Beyond the foregoing, the Canadian court’s adoption of a "super-sufficiency" disclosure requirement in the area of pharmaceutical chemistry appears also to violate Canada’s obligations under Article 27.1 of the Agreement on Trade-Related Aspects of Intellectual Property Rights (TRIPS). That agreement requires that "patents shall be available and patent rights enjoyable without discrimination as to . . . the field of technology."

Left uncorrected, it will soon become clear that the Canadian court has painted with too broad a brush. The rule it has announced will actually invalidate hundreds if not thousands of extant patents in a whole spectrum of unpredictable technologies. In the chemical, biological, agricultural, and paper industries, for example, selection inventions are also ubiquitous. The inability reasonably to predict the impact on important industrial products and processes of changes in the nature of materials used in them spawns trial and error experimentation and resulting selection inventions. If members of these industries are not distressed by this decision, they are simply not paying attention.

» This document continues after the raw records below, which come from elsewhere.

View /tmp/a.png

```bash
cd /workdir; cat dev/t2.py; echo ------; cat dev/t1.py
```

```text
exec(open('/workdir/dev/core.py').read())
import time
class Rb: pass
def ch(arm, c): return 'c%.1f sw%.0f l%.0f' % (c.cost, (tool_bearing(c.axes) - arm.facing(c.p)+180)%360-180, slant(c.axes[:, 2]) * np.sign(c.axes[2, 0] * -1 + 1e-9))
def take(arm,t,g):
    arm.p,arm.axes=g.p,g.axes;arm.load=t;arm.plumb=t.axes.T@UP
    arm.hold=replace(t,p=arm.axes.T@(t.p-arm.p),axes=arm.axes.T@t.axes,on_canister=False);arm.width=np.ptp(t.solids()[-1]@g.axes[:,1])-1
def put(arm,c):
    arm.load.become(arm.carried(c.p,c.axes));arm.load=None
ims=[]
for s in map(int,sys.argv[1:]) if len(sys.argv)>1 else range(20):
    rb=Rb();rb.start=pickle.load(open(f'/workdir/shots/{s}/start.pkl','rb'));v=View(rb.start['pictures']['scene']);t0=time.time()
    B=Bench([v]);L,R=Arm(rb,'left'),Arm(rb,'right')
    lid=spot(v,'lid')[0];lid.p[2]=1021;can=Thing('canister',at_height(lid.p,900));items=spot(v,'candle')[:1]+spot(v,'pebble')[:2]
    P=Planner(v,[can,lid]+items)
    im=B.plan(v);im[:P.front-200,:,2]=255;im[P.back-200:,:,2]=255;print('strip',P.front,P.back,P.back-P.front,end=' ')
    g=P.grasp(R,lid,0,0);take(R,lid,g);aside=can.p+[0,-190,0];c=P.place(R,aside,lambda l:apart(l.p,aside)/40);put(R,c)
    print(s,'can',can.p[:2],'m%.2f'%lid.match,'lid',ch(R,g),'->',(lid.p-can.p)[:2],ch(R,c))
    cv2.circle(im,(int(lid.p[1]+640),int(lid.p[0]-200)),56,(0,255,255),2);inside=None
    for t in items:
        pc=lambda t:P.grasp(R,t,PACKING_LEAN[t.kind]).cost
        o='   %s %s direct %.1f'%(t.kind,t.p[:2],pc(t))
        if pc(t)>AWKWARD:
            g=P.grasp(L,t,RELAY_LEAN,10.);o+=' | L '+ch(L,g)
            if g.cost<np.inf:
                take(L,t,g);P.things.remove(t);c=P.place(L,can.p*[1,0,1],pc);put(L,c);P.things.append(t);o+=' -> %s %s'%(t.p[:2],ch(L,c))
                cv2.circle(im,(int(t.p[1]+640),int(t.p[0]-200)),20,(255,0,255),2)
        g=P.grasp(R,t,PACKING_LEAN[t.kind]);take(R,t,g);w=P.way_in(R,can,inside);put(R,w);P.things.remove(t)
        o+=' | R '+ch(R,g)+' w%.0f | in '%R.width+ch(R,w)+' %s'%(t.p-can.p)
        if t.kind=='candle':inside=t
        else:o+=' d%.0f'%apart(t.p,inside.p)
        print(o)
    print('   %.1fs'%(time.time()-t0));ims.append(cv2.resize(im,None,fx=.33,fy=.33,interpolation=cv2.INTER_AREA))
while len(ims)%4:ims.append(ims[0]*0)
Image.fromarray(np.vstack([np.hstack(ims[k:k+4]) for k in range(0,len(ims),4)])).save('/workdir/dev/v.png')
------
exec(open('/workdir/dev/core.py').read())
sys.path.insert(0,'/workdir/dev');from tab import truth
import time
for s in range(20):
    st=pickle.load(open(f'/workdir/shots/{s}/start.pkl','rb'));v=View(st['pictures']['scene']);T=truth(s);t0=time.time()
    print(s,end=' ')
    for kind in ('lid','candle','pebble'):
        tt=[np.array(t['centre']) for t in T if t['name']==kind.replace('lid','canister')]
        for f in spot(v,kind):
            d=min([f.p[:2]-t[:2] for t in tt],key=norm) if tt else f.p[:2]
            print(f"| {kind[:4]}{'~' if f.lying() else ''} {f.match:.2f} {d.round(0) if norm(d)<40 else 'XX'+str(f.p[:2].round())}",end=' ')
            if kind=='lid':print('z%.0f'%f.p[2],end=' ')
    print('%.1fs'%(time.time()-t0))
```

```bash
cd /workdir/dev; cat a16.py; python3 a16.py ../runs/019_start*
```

The Need for Appellate Review

The negative impact of this ruling is multiplied by the procedural posture of the case. If an immediate appeal is denied, the decision is tantamount to the wrongful grant of a compulsory license to a valid and hugely valuable patent. This case arises under Canada’s Patented Medicines Act, Section 55.2, which provides summary proceedings to determine whether a generic manufacturer’s allegation of invalidity is justified. If the court rules in favor of the innovator, an appeal by the generic manufacturer can be heard. However, if the court rules in favor of the generic interest, the Minister of Health is free to issue immediate marketing authorization for the generic product. In the past, the Canadian courts have held that once the Minister has approved the generic product the appeal of the ruling in a Section 55.2 action becomes moot, the only recourse being to commence patent infringement proceedings. Because such proceedings commonly last many years and often consume the entire remaining patent term, the exclusive marketing right the patent was to have conveyed is irretrievably lost. This procedure stands in stark contrast to the procedural protections available under the Hatch-Waxman Act in the United States. There, a decision in favor of the generic manufacturer is immediately appealable. Surely, this is a case where the Canadian appellate court can and should exercise its discretion to address promptly whether this new patentability requirement imposed by this court decision has placed Canada in non-compliance with its treaty obligations.

Conclusion

The consequences of the court’s decision in Eli Lilly Canada Inc. v. Novopharm Ltd. are far-reaching. Many industries rely on selection invention patents, now of doubtful validity in Canada, to protect their innovations. Further, as this case sets out a new and separate disclosure standard for such patents, it violates both the non-discrimination requirements of TRIPS and the disclosure requirements of the PCT. Hopefully, the appeals court will use its discretion to resolve this matter. Otherwise, it will be up to the Canadian Parliament to get Canada back on the right track.

Footnotes

1. Eli Lilly Canada Inc. v. Novopharm Ltd. (June 5, 2007, Citation 2007 FC 596, Docket T-1532-05). The full text is available at http://decisions.fctcf.gc.ca/en/2007/2007fc596/2007fc596.html.

2. Id. at paragraphs 152-162.

3. Id.

4. Letter to Robert Hooke, Feb. 5, 1676.

5. See notes 6 and 7, infra.

6. Eli Lilly & Co. v. Zenith Goldline Pharms. Inc., 364 F. Supp. 2d 820 (N.D. Ind. 2005), aff’d, 471 F.3d 1369 (Fed. Cir. 2006).

7. Eli Lilly Canada Inc. v. Apotex Inc., 2007 FC 455 (2007).

8. Guidelines for Examination in the EPO, Part C, Chapter IV, 9.11.

9. See TERRELL ON THE LAW ON PATENTS (16th ed. Sweet and Maxwell, London, 2006), at 294.

10. In re Davies, 475 F.2d 667 (C.C.P.A. 1973).

11. 37 C.F.R. § 1.132; Manual of Patent Examining Procedure §§ 716.01-716.06.